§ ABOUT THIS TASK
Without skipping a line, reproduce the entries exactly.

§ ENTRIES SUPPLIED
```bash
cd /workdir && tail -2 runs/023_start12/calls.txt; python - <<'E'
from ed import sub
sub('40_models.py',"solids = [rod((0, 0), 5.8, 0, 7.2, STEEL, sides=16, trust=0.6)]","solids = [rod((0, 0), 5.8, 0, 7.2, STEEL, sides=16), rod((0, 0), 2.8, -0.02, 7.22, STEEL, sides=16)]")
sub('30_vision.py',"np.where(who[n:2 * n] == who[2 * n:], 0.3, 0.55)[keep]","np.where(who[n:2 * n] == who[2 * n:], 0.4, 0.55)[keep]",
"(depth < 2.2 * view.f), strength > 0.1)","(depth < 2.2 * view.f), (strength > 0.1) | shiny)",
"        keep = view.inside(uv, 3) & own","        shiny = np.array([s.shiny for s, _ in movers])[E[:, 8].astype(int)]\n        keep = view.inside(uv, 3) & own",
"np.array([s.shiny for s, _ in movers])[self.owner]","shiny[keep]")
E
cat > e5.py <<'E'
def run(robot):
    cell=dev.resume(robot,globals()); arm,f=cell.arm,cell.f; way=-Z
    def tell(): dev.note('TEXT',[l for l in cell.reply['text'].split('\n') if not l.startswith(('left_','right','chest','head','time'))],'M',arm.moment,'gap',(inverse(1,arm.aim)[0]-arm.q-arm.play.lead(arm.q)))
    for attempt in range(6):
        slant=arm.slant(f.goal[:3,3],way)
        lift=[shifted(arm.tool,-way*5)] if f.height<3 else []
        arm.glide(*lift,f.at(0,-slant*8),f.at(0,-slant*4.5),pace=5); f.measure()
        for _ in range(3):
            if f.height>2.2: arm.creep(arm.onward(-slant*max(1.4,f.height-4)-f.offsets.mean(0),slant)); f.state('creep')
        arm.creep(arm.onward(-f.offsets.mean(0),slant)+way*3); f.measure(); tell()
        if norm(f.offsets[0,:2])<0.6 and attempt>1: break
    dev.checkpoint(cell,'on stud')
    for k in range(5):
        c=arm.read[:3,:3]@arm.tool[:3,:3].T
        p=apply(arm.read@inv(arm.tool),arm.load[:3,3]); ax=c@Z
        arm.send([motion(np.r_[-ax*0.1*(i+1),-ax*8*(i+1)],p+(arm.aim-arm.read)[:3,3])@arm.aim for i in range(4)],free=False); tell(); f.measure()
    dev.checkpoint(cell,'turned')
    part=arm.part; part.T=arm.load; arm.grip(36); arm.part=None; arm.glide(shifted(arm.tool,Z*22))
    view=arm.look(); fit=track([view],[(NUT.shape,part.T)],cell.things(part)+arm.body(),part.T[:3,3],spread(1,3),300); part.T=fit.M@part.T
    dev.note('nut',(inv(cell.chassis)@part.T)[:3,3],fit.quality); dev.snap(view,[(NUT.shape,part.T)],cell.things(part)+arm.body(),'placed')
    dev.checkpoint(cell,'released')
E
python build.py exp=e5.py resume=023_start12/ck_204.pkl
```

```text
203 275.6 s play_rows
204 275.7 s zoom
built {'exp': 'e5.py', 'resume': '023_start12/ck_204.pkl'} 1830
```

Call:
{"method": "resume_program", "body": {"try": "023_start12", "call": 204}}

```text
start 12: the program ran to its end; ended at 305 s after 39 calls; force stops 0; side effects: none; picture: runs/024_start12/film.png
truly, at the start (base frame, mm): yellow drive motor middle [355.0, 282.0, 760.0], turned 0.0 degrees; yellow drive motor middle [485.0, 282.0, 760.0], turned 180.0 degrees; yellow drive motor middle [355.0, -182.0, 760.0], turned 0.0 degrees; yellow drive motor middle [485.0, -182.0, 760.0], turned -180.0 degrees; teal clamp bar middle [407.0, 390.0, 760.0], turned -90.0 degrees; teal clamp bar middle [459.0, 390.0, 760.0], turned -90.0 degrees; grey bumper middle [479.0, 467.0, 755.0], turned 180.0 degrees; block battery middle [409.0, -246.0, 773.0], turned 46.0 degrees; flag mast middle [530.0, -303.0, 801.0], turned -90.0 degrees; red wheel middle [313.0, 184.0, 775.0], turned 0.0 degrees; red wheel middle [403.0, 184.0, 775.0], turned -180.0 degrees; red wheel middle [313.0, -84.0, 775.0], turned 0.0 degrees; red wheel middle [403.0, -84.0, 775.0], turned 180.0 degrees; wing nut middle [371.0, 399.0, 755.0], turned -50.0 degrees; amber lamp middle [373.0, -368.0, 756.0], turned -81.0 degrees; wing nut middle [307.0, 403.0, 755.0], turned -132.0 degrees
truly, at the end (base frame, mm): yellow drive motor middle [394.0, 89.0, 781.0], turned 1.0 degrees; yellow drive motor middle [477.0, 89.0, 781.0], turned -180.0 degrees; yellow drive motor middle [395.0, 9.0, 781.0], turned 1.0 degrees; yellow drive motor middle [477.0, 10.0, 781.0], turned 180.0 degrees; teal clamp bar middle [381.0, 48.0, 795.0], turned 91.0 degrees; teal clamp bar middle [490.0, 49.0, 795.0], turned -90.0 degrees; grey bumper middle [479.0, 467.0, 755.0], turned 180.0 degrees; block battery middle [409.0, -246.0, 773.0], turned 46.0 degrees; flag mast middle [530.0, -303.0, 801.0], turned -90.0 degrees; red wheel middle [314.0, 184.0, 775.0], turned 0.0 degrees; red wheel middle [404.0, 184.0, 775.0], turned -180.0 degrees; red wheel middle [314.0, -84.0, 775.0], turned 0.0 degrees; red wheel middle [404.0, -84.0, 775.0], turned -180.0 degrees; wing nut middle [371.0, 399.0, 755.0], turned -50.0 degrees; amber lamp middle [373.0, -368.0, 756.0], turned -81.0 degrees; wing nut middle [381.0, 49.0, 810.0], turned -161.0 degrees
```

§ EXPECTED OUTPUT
```bash
cd /workdir && tail -2 runs/023_start12/calls.txt; python - <<'E'
from ed import sub
sub('40_models.py',"solids = [rod((0, 0), 5.8, 0, 7.2, STEEL, sides=16, trust=0.6)]","solids = [rod((0, 0), 5.8, 0, 7.2, STEEL, sides=16), rod((0, 0), 2.8, -0.02, 7.22, STEEL, sides=16)]")
sub('30_vision.py',"np.where(who[n:2 * n] == who[2 * n:], 0.3, 0.55)[keep]","np.where(who[n:2 * n] == who[2 * n:], 0.4, 0.55)[keep]",
"(depth < 2.2 * view.f), strength > 0.1)","(depth < 2.2 * view.f), (strength > 0.1) | shiny)",
"        keep = view.inside(uv, 3) & own","        shiny = np.array([s.shiny for s, _ in movers])[E[:, 8].astype(int)]\n        keep = view.inside(uv, 3) & own",
"np.array([s.shiny for s, _ in movers])[self.owner]","shiny[keep]")
E
cat > e5.py <<'E'
def run(robot):
    cell=dev.resume(robot,globals()); arm,f=cell.arm,cell.f; way=-Z
    def tell(): dev.note('TEXT',[l for l in cell.reply['text'].split('\n') if not l.startswith(('left_','right','chest','head','time'))],'M',arm.moment,'gap',(inverse(1,arm.aim)[0]-arm.q-arm.play.lead(arm.q)))
    for attempt in range(6):
        slant=arm.slant(f.goal[:3,3],way)
        lift=[shifted(arm.tool,-way*5)] if f.height<3 else []
        arm.glide(*lift,f.at(0,-slant*8),f.at(0,-slant*4.5),pace=5); f.measure()
        for _ in range(3):
            if f.height>2.2: arm.creep(arm.onward(-slant*max(1.4,f.height-4)-f.offsets.mean(0),slant)); f.state('creep')
        arm.creep(arm.onward(-f.offsets.mean(0),slant)+way*3); f.measure(); tell()
        if norm(f.offsets[0,:2])<0.6 and attempt>1: break
    dev.checkpoint(cell,'on stud')
    for k in range(5):
        c=arm.read[:3,:3]@arm.tool[:3,:3].T
        p=apply(arm.read@inv(arm.tool),arm.load[:3,3]); ax=c@Z
        arm.send([motion(np.r_[-ax*0.1*(i+1),-ax*8*(i+1)],p+(arm.aim-arm.read)[:3,3])@arm.aim for i in range(4)],free=False); tell(); f.measure()
    dev.checkpoint(cell,'turned')
    part=arm.part; part.T=arm.load; arm.grip(36); arm.part=None; arm.glide(shifted(arm.tool,Z*22))
    view=arm.look(); fit=track([view],[(NUT.shape,part.T)],cell.things(part)+arm.body(),part.T[:3,3],spread(1,3),300); part.T=fit.M@part.T
    dev.note('nut',(inv(cell.chassis)@part.T)[:3,3],fit.quality); dev.snap(view,[(NUT.shape,part.T)],cell.things(part)+arm.body(),'placed')
    dev.checkpoint(cell,'released')
E
python build.py exp=e5.py resume=023_start12/ck_204.pkl
```

```text
203 275.6 s play_rows
204 275.7 s zoom
built {'exp': 'e5.py', 'resume': '023_start12/ck_204.pkl'} 1830
```

Call:
{"method": "resume_program", "body": {"try": "023_start12", "call": 204}}

```text
start 12: the program ran to its end; ended at 305 s after 39 calls; force stops 0; side effects: none; picture: runs/024_start12/film.png
truly, at the start (base frame, mm): yellow drive motor middle [355.0, 282.0, 760.0], turned 0.0 degrees; yellow drive motor middle [485.0, 282.0, 760.0], turned 180.0 degrees; yellow drive motor middle [355.0, -182.0, 760.0], turned 0.0 degrees; yellow drive motor middle [485.0, -182.0, 760.0], turned -180.0 degrees; teal clamp bar middle [407.0, 390.0, 760.0], turned -90.0 degrees; teal clamp bar middle [459.0, 390.0, 760.0], turned -90.0 degrees; grey bumper middle [479.0, 467.0, 755.0], turned 180.0 degrees; block battery middle [409.0, -246.0, 773.0], turned 46.0 degrees; flag mast middle [530.0, -303.0, 801.0], turned -90.0 degrees; red wheel middle [313.0, 184.0, 775.0], turned 0.0 degrees; red wheel middle [403.0, 184.0, 775.0], turned -180.0 degrees; red wheel middle [313.0, -84.0, 775.0], turned 0.0 degrees; red wheel middle [403.0, -84.0, 775.0], turned 180.0 degrees; wing nut middle [371.0, 399.0, 755.0], turned -50.0 degrees; amber lamp middle [373.0, -368.0, 756.0], turned -81.0 degrees; wing nut middle [307.0, 403.0, 755.0], turned -132.0 degrees
truly, at the end (base frame, mm): yellow drive motor middle [394.0, 89.0, 781.0], turned 1.0 degrees; yellow drive motor middle [477.0, 89.0, 781.0], turned -180.0 degrees; yellow drive motor middle [395.0, 9.0, 781.0], turned 1.0 degrees; yellow drive motor middle [477.0, 10.0, 781.0], turned 180.0 degrees; teal clamp bar middle [381.0, 48.0, 795.0], turned 91.0 degrees; teal clamp bar middle [490.0, 49.0, 795.0], turned -90.0 degrees; grey bumper middle [479.0, 467.0, 755.0], turned 180.0 degrees; block battery middle [409.0, -246.0, 773.0], turned 46.0 degrees; flag mast middle [530.0, -303.0, 801.0], turned -90.0 degrees; red wheel middle [314.0, 184.0, 775.0], turned 0.0 degrees; red wheel middle [404.0, 184.0, 775.0], turned -180.0 degrees; red wheel middle [314.0, -84.0, 775.0], turned 0.0 degrees; red wheel middle [404.0, -84.0, 775.0], turned -180.0 degrees; wing nut middle [371.0, 399.0, 755.0], turned -50.0 degrees; amber lamp middle [373.0, -368.0, 756.0], turned -81.0 degrees; wing nut middle [381.0, 49.0, 810.0], turned -161.0 degrees
```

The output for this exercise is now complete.